У бурых хрустяшек в форме куриных ножек и рыбок был странный, солоновато-терпкий вкус, идеально подходивший под пиво. И с тех пор я пристрастился.
– Ну как? – улыбнулся я, глядя, как писатель пробует кошачий корм.
– Нормально, – уж совсем неприлично захрустел он.
– А я тебе говорил!
Нам, двум захмелевшим котам, оставалось лишь спеть, хоть был и не месяц март. И я вспомнил уместную, так мне казалось, песню из сериала «Друзья».
– Драный кот, драный кот, у тебя пустой живот…
Своим раскатистым, пробуждающим басом писатель вторил:
– Драный кот, драный кот…
Но на третьем «Львовском» его вдруг скрутила паника, и он заявил, что в таком виде – «я человек публичный!» – не может шляться по набережной, по Мисхору, по Крыму в принципе, и надо идти – или как уж получится с любой другой формой передвижения – в номер, пусть там и засела бацилла Ляшко.
На подходе к даче писатель зазывал остаться, переночевать, и я согласился. Однако вскоре позвонила жена, и голос в трубке, вещающий о грудной дочери и головной боли, переходящей в мигрень, развернул планы, как упырь голову, на 180 градусов, хотя я и затратил некоторое бесполезное, как выяснилось потом, время на переубеждение супруги. Писатель расстроился. Мы долго прощались, как всегда прощаются пьяные, и в результате липких объятий и безответственных клятв я пропустил последний рейсовый автобус в Ялту.
– Это знак, это знак! – воодушевился писатель и для чего-то добавил, видимо, вспомнив наш спор о Йейтсе и Сэлинджере: – А Тедди знал!
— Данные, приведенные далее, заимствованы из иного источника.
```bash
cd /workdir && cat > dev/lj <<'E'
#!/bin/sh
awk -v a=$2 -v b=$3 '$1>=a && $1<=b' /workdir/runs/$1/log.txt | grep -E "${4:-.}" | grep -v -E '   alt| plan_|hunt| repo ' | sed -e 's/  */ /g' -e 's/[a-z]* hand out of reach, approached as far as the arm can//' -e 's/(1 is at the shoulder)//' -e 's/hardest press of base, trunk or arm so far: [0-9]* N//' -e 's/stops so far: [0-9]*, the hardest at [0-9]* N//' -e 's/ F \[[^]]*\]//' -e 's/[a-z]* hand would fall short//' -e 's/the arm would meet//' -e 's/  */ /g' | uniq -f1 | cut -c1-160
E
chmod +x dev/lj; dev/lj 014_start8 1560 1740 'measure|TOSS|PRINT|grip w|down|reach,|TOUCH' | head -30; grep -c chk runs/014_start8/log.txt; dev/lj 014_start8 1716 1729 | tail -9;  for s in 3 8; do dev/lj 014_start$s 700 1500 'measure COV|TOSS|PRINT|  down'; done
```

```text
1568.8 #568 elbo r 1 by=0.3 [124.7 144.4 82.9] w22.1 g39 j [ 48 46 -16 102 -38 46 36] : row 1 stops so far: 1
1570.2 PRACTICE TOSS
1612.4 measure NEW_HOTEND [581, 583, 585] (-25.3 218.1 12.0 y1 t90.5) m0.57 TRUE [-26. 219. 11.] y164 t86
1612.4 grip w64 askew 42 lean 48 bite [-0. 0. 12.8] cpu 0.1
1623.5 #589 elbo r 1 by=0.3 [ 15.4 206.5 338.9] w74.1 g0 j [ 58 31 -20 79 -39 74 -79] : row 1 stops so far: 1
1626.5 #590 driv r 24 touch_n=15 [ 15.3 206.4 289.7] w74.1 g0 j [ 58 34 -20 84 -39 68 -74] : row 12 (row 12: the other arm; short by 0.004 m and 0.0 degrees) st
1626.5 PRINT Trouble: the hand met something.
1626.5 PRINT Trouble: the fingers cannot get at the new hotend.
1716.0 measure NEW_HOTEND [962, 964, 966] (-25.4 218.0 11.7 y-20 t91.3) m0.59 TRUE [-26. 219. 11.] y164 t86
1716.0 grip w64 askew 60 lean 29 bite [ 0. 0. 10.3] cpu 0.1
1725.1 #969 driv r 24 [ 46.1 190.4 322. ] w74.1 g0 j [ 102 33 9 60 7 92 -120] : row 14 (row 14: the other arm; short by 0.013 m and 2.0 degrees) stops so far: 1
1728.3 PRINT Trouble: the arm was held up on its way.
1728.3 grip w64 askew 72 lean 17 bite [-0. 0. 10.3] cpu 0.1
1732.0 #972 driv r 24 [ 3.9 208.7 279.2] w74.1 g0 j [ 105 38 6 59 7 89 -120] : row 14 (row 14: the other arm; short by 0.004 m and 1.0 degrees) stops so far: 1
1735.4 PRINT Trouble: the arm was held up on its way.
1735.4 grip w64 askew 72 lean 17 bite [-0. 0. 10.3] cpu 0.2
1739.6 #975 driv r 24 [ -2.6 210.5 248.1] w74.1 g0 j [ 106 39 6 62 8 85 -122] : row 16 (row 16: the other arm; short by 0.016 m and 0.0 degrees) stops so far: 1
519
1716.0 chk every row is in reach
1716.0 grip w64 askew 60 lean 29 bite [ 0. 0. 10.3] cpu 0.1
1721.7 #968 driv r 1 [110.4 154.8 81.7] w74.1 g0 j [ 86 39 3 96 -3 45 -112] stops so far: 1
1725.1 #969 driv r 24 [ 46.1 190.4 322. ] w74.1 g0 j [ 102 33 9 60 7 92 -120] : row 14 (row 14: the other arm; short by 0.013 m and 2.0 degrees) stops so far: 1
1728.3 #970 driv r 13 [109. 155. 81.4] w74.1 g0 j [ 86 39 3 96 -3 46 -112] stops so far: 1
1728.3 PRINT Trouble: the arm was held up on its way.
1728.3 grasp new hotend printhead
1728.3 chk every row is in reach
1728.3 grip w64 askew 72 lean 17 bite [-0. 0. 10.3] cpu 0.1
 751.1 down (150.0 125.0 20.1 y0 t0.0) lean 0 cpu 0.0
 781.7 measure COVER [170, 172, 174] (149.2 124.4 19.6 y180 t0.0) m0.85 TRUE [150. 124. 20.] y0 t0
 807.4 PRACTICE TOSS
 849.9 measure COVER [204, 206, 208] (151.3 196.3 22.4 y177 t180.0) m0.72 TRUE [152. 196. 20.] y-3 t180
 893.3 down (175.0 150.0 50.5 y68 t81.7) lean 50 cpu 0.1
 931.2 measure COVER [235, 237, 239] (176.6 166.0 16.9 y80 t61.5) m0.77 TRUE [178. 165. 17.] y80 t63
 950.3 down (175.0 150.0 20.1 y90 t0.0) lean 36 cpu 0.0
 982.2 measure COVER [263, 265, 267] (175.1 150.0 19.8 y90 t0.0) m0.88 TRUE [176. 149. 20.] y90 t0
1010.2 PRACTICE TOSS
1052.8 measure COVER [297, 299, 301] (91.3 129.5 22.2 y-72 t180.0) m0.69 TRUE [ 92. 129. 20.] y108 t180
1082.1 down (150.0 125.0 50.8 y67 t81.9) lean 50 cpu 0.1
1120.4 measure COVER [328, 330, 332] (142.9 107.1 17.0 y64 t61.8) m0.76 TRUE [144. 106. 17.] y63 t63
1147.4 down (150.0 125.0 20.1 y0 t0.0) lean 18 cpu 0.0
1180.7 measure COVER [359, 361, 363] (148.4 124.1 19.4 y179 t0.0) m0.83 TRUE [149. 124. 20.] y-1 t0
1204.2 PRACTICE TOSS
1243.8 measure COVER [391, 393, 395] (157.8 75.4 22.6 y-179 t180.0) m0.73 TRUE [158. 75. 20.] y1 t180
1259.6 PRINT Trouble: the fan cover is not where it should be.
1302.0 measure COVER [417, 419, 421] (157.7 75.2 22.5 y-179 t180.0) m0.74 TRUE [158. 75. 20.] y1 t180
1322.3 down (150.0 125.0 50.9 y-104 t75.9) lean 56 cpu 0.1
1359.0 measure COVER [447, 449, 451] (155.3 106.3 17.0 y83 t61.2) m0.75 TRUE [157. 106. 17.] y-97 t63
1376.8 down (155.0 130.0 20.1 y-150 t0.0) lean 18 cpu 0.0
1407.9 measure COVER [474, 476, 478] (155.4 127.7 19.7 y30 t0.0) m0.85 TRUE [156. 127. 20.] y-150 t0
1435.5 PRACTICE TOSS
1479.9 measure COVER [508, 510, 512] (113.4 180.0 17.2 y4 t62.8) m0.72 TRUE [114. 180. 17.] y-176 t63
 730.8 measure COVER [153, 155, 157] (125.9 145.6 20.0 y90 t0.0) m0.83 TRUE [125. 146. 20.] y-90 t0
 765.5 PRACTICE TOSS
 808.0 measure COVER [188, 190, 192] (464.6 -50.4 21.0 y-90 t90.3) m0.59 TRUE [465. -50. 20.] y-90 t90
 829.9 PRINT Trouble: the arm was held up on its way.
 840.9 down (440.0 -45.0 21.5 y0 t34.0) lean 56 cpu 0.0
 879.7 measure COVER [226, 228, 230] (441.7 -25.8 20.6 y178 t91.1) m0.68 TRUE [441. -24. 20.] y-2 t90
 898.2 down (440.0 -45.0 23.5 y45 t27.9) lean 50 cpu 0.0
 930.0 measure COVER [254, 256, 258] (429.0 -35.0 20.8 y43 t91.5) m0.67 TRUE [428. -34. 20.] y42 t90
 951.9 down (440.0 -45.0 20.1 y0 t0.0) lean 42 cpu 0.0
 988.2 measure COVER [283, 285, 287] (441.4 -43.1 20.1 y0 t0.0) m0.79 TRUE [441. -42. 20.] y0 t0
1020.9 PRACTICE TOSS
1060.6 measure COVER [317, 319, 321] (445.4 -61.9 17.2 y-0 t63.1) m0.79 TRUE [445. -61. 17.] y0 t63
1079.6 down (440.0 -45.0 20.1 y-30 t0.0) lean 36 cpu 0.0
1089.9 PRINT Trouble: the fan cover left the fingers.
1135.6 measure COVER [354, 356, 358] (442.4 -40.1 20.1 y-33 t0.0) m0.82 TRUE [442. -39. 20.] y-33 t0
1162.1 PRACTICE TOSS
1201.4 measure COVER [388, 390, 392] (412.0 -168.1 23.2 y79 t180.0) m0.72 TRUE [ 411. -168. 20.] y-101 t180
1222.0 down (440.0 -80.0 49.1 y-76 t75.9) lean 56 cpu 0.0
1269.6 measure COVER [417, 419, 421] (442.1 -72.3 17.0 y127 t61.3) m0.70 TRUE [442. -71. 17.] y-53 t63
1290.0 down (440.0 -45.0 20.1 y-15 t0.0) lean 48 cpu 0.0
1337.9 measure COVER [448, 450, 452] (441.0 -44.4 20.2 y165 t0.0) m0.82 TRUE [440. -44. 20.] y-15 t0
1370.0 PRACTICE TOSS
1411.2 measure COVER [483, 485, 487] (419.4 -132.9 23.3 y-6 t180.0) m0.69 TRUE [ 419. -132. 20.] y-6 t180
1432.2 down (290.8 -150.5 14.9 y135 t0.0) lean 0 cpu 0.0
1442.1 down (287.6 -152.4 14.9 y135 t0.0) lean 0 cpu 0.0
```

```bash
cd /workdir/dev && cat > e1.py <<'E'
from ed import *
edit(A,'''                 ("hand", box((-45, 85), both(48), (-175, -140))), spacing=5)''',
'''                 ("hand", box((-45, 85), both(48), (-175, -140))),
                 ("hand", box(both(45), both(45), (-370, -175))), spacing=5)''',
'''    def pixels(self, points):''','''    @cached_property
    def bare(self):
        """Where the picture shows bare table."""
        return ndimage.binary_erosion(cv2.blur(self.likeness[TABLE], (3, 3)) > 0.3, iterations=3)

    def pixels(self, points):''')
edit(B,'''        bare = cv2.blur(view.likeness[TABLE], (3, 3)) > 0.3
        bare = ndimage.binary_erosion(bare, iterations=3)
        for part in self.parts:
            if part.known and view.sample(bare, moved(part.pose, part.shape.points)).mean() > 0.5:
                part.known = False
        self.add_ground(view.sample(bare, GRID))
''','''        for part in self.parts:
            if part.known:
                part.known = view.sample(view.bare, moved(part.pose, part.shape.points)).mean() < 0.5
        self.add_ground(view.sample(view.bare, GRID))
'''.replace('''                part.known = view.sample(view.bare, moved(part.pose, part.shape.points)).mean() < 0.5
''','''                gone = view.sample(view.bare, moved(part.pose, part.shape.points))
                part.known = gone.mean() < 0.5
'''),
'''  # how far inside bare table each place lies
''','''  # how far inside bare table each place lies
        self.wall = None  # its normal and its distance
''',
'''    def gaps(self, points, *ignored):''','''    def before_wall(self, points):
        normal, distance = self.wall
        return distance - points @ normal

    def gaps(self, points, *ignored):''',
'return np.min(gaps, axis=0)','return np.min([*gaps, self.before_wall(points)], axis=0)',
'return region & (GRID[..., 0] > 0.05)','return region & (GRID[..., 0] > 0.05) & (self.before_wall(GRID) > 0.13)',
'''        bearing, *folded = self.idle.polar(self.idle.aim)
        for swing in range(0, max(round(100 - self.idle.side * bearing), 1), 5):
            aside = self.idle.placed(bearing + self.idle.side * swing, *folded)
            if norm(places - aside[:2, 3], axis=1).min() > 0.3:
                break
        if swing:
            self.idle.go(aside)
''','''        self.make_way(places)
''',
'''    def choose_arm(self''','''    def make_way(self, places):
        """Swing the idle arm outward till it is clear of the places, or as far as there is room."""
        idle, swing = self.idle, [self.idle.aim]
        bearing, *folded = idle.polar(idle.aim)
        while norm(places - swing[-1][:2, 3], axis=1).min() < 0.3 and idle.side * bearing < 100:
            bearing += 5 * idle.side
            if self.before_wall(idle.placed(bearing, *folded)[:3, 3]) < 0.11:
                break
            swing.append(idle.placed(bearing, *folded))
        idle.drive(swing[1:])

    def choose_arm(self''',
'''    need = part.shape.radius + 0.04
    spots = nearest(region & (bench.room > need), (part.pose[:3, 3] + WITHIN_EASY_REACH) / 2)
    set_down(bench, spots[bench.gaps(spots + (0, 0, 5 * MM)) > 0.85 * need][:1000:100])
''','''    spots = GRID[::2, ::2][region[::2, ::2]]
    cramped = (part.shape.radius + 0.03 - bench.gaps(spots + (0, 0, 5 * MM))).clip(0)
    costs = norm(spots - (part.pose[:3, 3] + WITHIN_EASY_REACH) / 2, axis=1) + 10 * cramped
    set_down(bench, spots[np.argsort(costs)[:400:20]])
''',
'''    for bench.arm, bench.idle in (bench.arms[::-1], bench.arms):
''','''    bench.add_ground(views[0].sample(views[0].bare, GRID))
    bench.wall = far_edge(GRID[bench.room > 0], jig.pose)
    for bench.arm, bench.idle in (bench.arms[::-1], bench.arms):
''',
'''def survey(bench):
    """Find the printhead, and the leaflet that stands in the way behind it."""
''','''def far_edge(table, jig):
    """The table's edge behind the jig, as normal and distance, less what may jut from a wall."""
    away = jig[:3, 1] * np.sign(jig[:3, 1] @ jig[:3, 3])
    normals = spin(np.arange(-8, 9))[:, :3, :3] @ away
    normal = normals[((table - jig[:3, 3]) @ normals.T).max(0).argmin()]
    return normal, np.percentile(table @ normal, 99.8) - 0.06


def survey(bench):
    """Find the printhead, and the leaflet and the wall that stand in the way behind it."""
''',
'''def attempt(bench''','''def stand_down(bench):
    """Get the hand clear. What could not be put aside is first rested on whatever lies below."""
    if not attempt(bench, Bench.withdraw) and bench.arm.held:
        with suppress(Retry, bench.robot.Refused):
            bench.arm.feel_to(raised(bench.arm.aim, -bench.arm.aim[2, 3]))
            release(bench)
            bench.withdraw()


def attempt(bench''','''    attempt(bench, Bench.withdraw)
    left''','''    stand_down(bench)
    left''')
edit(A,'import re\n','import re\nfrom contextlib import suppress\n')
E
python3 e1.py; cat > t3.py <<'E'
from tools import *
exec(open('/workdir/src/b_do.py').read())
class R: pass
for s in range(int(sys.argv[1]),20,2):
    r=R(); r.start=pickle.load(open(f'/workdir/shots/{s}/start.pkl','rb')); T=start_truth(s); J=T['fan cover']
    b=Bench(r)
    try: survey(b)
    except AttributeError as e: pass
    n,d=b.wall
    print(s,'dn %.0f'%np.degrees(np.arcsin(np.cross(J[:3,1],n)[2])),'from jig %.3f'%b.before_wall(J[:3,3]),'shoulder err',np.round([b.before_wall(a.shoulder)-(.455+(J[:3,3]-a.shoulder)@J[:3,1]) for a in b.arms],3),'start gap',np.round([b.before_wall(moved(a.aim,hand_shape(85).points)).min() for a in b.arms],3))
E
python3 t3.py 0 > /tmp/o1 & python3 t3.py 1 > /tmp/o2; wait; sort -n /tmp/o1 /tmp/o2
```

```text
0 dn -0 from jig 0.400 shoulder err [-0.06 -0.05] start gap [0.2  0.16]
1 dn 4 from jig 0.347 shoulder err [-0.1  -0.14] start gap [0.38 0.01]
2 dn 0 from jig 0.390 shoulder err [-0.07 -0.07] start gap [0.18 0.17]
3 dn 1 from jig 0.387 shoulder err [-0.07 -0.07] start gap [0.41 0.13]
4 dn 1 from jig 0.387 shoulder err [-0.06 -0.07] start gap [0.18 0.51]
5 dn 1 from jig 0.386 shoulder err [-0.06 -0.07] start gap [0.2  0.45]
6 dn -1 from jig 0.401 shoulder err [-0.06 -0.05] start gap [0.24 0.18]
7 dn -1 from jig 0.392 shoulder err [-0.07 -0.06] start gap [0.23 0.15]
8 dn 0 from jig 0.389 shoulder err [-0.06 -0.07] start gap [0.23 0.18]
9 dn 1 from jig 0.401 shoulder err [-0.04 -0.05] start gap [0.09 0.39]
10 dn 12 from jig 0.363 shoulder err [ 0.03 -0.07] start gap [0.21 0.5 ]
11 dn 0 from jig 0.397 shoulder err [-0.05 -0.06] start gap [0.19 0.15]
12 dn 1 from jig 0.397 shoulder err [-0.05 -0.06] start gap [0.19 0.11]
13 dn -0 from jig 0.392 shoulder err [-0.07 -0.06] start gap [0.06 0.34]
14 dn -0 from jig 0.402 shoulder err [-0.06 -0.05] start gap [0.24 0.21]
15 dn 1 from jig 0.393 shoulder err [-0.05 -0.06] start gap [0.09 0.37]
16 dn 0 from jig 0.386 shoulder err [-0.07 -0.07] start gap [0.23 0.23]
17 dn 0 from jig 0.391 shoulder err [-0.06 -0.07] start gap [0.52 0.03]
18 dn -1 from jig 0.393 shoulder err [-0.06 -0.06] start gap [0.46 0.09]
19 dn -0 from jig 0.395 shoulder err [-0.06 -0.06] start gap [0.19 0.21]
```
Я перезвонил жене. Она не брала трубку. Писатель возобновил попытки оставить меня у себя, но мы не прожили с ним столько лет, сколько с женой, и я, отвергнув лёгкие варианты, втиснулся в затормозившую попутку, услышав водительское: «Блевать не будешь?»
Я помахал налитой головой, и писатель, сунув в окно свою гладкую, почти восковую физиономию, вновь крикнул напоследок:
– А Тедди знал!
На ялтинском автовокзале неуклюжей хрюшкой я метнулся к кассам – роллеты были закрыты. Стукнул пару раз кулаком – вдруг задержалась припозднившаяся кассирша? – но тут же, испуганный и пьяный, одёрнул себя, думая о полиции, которая по неясным, видимо, глубоко экзистенциальным причинам казалась страшнее милиции.
Автобусные платформы остывали от тепла недавнего солнца и мельтешащих ног. Голубые столбы с белыми табличками уходили в цвета смородинового варенья небо. Пищащими эсэмэсками жена подгоняла домой.
– Мужчина, куда ехать?
– Довезу!
– Евпатория, Симферополь!
Водилы лениво подходили ко мне, расслабленные, не такие шумные и приставучие, как обычно. Даже их неподражаемые иерихонские голоса, заставляющие либо ехать, либо завидовать глухим, стали нормальными. Водилы знали: этот пьяный, растерянный молодой человек, в зависимости от одежды и степени выспанности тянущий на мужчину, никуда не денется. Я и сам был готов ехать, хоть сейчас, но, называя сумму, всякий раз слышал отказ.